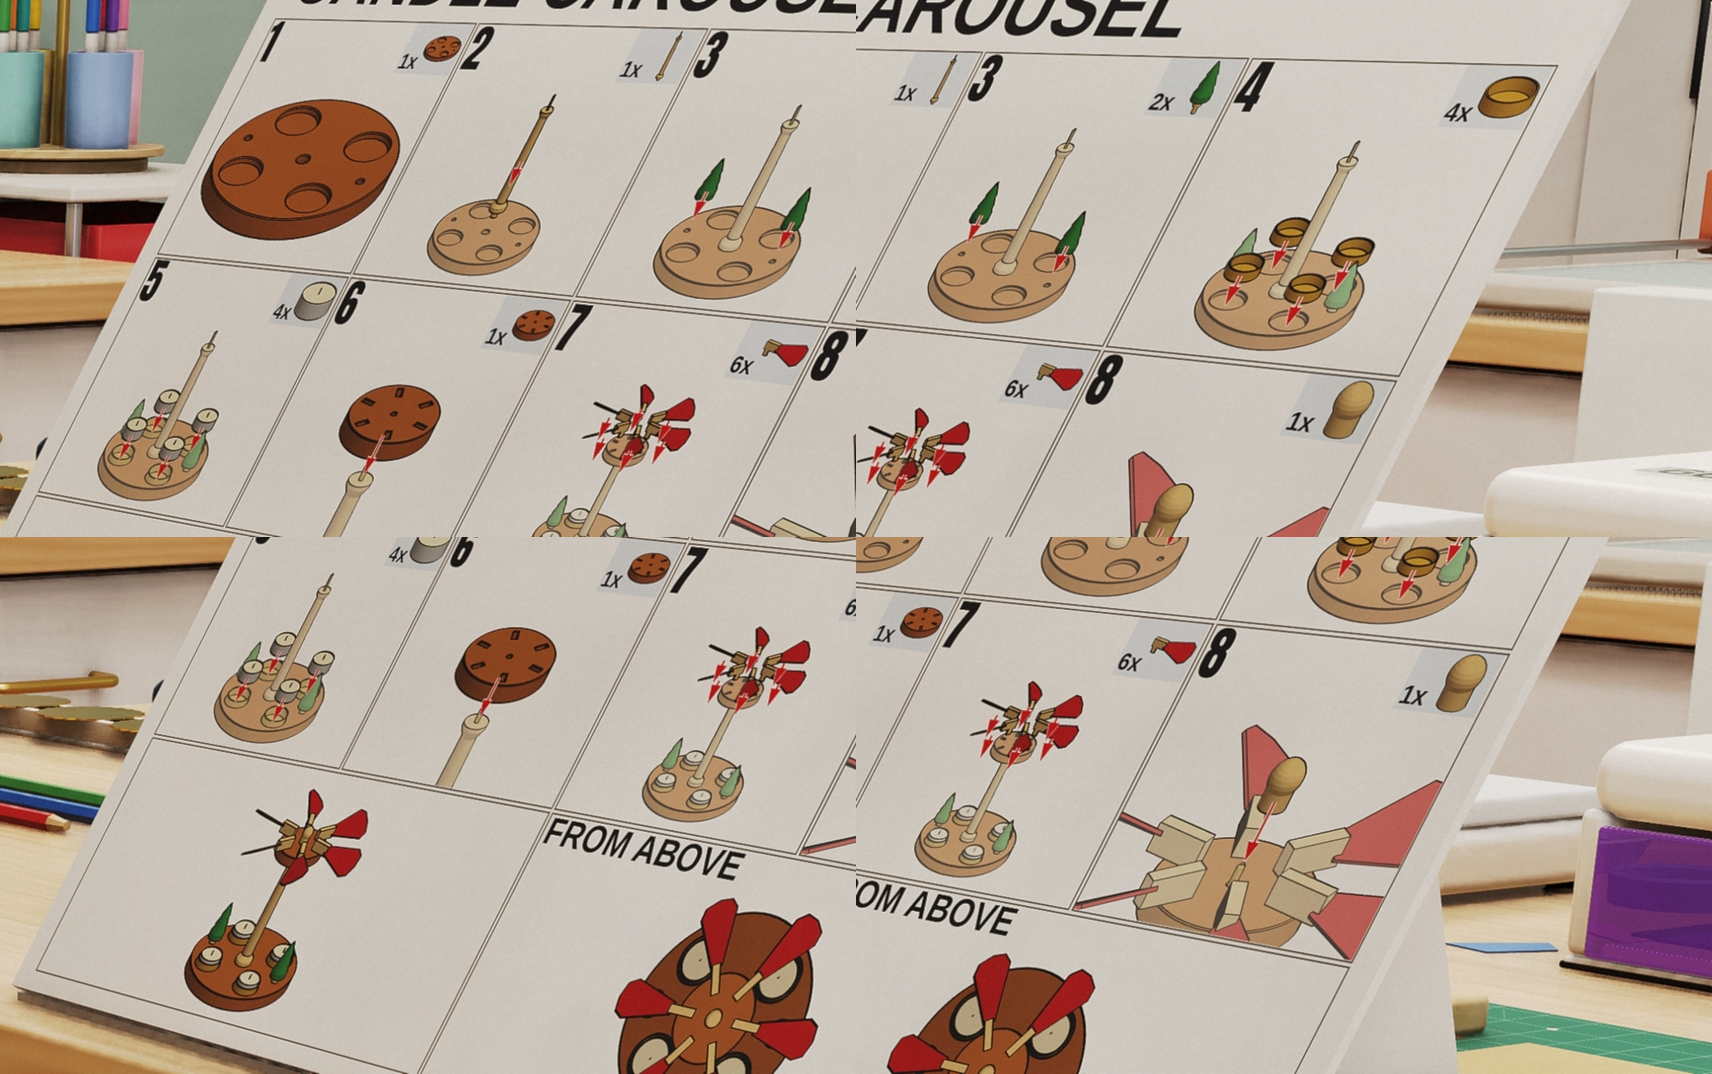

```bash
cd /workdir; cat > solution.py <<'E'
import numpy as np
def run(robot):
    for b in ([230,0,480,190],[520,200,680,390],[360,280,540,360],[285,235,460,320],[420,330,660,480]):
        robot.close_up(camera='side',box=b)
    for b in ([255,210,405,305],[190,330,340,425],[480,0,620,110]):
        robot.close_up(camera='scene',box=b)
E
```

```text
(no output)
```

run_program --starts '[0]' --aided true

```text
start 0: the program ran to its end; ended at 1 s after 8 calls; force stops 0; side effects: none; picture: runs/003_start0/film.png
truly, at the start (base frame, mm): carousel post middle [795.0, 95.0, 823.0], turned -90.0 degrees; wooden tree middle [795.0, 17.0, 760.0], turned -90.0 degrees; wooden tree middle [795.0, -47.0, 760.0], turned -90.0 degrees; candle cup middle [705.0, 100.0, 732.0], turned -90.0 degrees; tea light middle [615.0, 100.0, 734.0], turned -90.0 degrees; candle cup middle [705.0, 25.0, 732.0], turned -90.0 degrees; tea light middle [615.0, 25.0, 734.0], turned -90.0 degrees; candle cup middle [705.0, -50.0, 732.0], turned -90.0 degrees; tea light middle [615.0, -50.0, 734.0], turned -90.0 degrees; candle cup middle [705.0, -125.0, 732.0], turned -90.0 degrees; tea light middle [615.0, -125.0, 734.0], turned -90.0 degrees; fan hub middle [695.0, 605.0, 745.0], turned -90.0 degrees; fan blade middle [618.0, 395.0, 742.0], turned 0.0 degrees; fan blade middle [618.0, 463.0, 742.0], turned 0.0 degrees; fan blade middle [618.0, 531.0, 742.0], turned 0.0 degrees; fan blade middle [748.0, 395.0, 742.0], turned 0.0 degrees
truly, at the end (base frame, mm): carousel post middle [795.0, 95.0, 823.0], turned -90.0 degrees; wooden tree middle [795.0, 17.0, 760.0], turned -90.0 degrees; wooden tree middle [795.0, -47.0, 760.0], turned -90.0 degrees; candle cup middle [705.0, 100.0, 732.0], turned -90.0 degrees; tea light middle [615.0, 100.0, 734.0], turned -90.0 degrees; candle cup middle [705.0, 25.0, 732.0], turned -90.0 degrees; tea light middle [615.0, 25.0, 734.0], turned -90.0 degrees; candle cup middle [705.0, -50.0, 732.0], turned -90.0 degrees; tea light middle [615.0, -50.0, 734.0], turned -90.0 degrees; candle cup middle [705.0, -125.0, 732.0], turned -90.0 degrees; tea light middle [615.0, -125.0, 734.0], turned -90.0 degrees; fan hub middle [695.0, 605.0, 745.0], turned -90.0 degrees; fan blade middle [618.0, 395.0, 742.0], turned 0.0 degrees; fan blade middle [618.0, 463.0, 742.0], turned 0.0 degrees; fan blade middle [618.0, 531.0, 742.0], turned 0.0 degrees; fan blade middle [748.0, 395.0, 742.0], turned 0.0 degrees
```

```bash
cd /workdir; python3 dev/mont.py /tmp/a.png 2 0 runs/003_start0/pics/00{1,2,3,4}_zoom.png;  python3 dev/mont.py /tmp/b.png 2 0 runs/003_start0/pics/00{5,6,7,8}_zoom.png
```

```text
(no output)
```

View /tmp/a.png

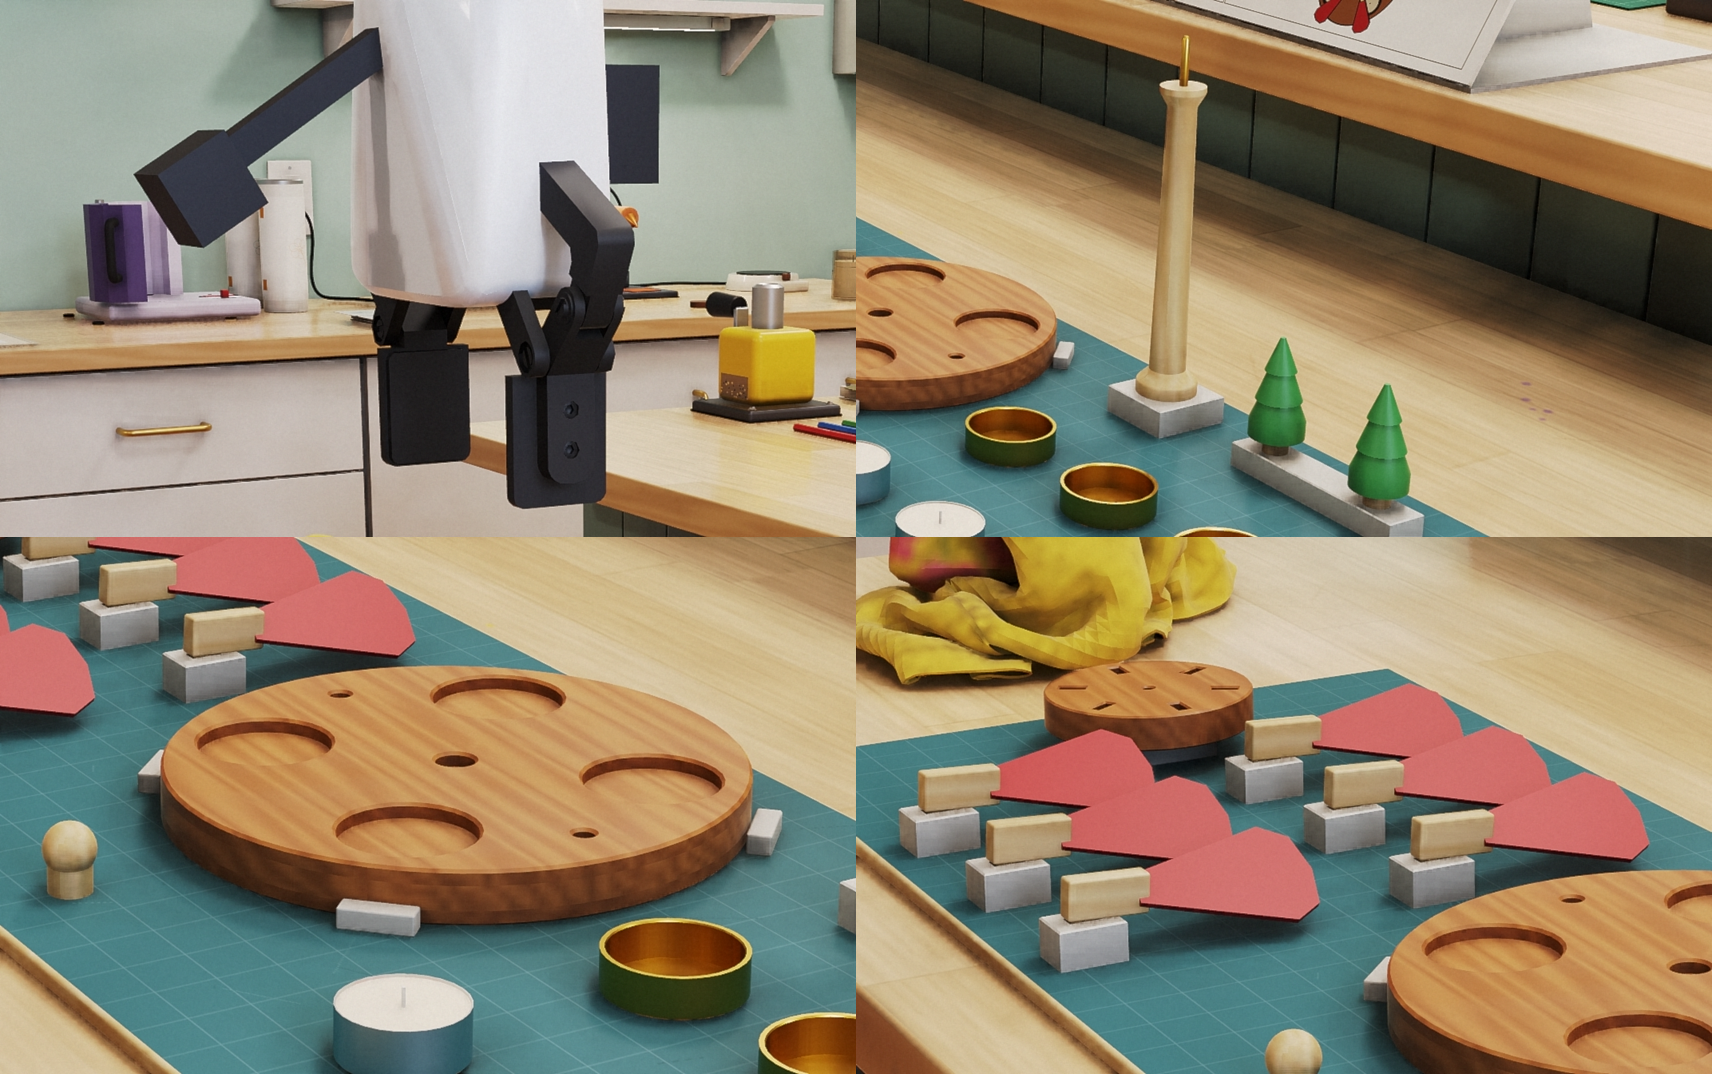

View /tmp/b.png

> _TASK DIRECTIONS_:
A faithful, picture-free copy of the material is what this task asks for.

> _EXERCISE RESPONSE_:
```bash
cd /workdir; cat > solution.py <<'E'
import numpy as np
def run(robot):
    for b in ([230,0,480,190],[520,200,680,390],[360,280,540,360],[285,235,460,320],[420,330,660,480]):
        robot.close_up(camera='side',box=b)
    for b in ([255,210,405,305],[190,330,340,425],[480,0,620,110]):
        robot.close_up(camera='scene',box=b)
E
```

```text
(no output)
```

run_program --starts '[0]' --aided true

```text
start 0: the program ran to its end; ended at 1 s after 8 calls; force stops 0; side effects: none; picture: runs/003_start0/film.png
truly, at the start (base frame, mm): carousel post middle [795.0, 95.0, 823.0], turned -90.0 degrees; wooden tree middle [795.0, 17.0, 760.0], turned -90.0 degrees; wooden tree middle [795.0, -47.0, 760.0], turned -90.0 degrees; candle cup middle [705.0, 100.0, 732.0], turned -90.0 degrees; tea light middle [615.0, 100.0, 734.0], turned -90.0 degrees; candle cup middle [705.0, 25.0, 732.0], turned -90.0 degrees; tea light middle [615.0, 25.0, 734.0], turned -90.0 degrees; candle cup middle [705.0, -50.0, 732.0], turned -90.0 degrees; tea light middle [615.0, -50.0, 734.0], turned -90.0 degrees; candle cup middle [705.0, -125.0, 732.0], turned -90.0 degrees; tea light middle [615.0, -125.0, 734.0], turned -90.0 degrees; fan hub middle [695.0, 605.0, 745.0], turned -90.0 degrees; fan blade middle [618.0, 395.0, 742.0], turned 0.0 degrees; fan blade middle [618.0, 463.0, 742.0], turned 0.0 degrees; fan blade middle [618.0, 531.0, 742.0], turned 0.0 degrees; fan blade middle [748.0, 395.0, 742.0], turned 0.0 degrees
truly, at the end (base frame, mm): carousel post middle [795.0, 95.0, 823.0], turned -90.0 degrees; wooden tree middle [795.0, 17.0, 760.0], turned -90.0 degrees; wooden tree middle [795.0, -47.0, 760.0], turned -90.0 degrees; candle cup middle [705.0, 100.0, 732.0], turned -90.0 degrees; tea light middle [615.0, 100.0, 734.0], turned -90.0 degrees; candle cup middle [705.0, 25.0, 732.0], turned -90.0 degrees; tea light middle [615.0, 25.0, 734.0], turned -90.0 degrees; candle cup middle [705.0, -50.0, 732.0], turned -90.0 degrees; tea light middle [615.0, -50.0, 734.0], turned -90.0 degrees; candle cup middle [705.0, -125.0, 732.0], turned -90.0 degrees; tea light middle [615.0, -125.0, 734.0], turned -90.0 degrees; fan hub middle [695.0, 605.0, 745.0], turned -90.0 degrees; fan blade middle [618.0, 395.0, 742.0], turned 0.0 degrees; fan blade middle [618.0, 463.0, 742.0], turned 0.0 degrees; fan blade middle [618.0, 531.0, 742.0], turned 0.0 degrees; fan blade middle [748.0, 395.0, 742.0], turned 0.0 degrees
```

```bash
cd /workdir; python3 dev/mont.py /tmp/a.png 2 0 runs/003_start0/pics/00{1,2,3,4}_zoom.png;  python3 dev/mont.py /tmp/b.png 2 0 runs/003_start0/pics/00{5,6,7,8}_zoom.png
```

```text
(no output)
```

View /tmp/a.png


View /tmp/b.png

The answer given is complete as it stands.